Sitting up doesn’t work. She feels the burning in her throat before she retches, doubling over. She heaves and gags and spews out whatever’s left in her stomach until it’s empty and her throat is on fire.
Then the next feeling she registers is the raw, thumping pain behind her ears, every pulse hammering fiery nails into her skull.
“Fuck!”
She reaches up to cover the back of her head with a splayed hand, but her arm’s twisted under her body, scraping against the ground as she tries to reach up. For a moment, she feels cold air blow on her broken wrist.
That’s not supposed to happen. Somehow, her injured hand comes out of the sling, and her wrist bends a fraction before knives sever her tendons and salt pours on her nerves.
She can’t help it. Cora is the one who is screaming now, thrashing wildly, eyes tearing up. Callista’s strong grip–or Liam’s, hard to tell whose calloused hands land on her elbows–straighten her into a sitting position. Another pair of hands holds her by the shoulders.
“It’s okay. It’s okay,” Callista says. Cora stops screaming. How quickly circumstances change. Minutes ago, it had been the other way around.
“Give me the water. She needs to rehydrate,” Liam says. He sounds calm, too calm, despite her and Callista losing their shit. Another mask, one Cora eagerly welcomes.
“Ibuprofen,” Cora coughs out. She lurches, but nothing comes out this time.
“You can’t take that on an empty stomach. Fuck, we don’t have any food.”
“Granola bar.”
“Huh?”
“Bottom of the front pocket. Tucked inside a mesh pocket there.” Cora groans, wishing that the world can steady itself instead of distorting like she took one too many mushrooms. “Promethazine, if you have that.”
She hears the crinkling of a wrapper. The granola bar is a green blur in Liam’s hand. “What’s prometh-whatever?”
“Promethazine. I think it's a prescription.”
Some of her research finally pays off.
Cora sinks into Callista’s arms. She’s sitting behind her, keeping Cora's back straight, working her gauze-wrapped arm back into the sling, gently. “Thanks,” Cora says, shuddering as her esophagus threatens to spasm.

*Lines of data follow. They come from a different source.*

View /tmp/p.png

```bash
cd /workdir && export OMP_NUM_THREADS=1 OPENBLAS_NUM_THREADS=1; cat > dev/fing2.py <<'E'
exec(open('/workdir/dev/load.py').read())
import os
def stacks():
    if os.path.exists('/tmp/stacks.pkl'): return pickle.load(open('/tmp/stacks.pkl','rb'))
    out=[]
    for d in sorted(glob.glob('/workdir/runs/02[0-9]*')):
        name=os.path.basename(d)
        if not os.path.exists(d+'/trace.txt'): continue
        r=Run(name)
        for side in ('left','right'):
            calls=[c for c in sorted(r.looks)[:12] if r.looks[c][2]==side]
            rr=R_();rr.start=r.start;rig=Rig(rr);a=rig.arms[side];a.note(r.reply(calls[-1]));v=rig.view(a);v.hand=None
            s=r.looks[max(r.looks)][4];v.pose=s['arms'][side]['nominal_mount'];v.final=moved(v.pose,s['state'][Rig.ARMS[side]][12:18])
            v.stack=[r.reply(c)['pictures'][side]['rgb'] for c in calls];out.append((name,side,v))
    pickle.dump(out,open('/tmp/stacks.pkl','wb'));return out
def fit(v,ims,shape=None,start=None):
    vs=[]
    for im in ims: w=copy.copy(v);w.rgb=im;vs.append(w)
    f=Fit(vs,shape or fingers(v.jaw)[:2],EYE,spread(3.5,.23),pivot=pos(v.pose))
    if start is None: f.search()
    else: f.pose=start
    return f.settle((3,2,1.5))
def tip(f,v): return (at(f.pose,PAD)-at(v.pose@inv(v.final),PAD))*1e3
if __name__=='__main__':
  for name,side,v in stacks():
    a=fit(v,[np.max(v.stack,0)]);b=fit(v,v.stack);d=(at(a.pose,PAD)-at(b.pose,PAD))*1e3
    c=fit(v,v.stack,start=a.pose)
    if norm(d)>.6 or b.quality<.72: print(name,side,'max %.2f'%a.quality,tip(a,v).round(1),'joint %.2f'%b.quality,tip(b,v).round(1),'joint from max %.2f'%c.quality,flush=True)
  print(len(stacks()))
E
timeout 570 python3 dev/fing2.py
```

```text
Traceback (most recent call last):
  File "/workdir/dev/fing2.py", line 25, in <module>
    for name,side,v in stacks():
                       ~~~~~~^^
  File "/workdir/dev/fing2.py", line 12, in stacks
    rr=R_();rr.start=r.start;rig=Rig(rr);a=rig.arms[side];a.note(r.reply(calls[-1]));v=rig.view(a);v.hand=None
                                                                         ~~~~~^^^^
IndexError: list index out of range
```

“Don’t-I’m just doing what’s right. Especially after what I did to you.”
Another pang of warmth seeps into Cora’s heart. “Thanks, anyway.”
“I opened it for you. Here.” Liam’s fingertips brush against hers as she takes a bar. She nibbles on the corners first, then works her way down the middle until half of the bar is gone.
Her stomach grumbles. How long has it been since she’s eaten? At the same time the vertigo twists her perspective and leaves her dizzy, her hunger multiplies until it punches through the dizziness and leaves a ravenous monster that demands to eat.
And she does. The rest of the granola bar disappears in seconds. The second bar that’d come packaged with the first vanishes, too, leaving nothing but crumbles that rattle inside the clenched wrapper in her hand.
“Here’s the ibuprofen,” Liam says. She drops the wrapper. Two pills slip into her hand. “And there’s a bottle of promethazine half-full. Enough, I’m guessing.”
Cora takes the water bottle Callista brought over and holds a pill, leaving the other on her lap.
She swallows the first easily. And the second.
It’s so easy to pretend it's Mari whose warm comfort is keeping Cora upright.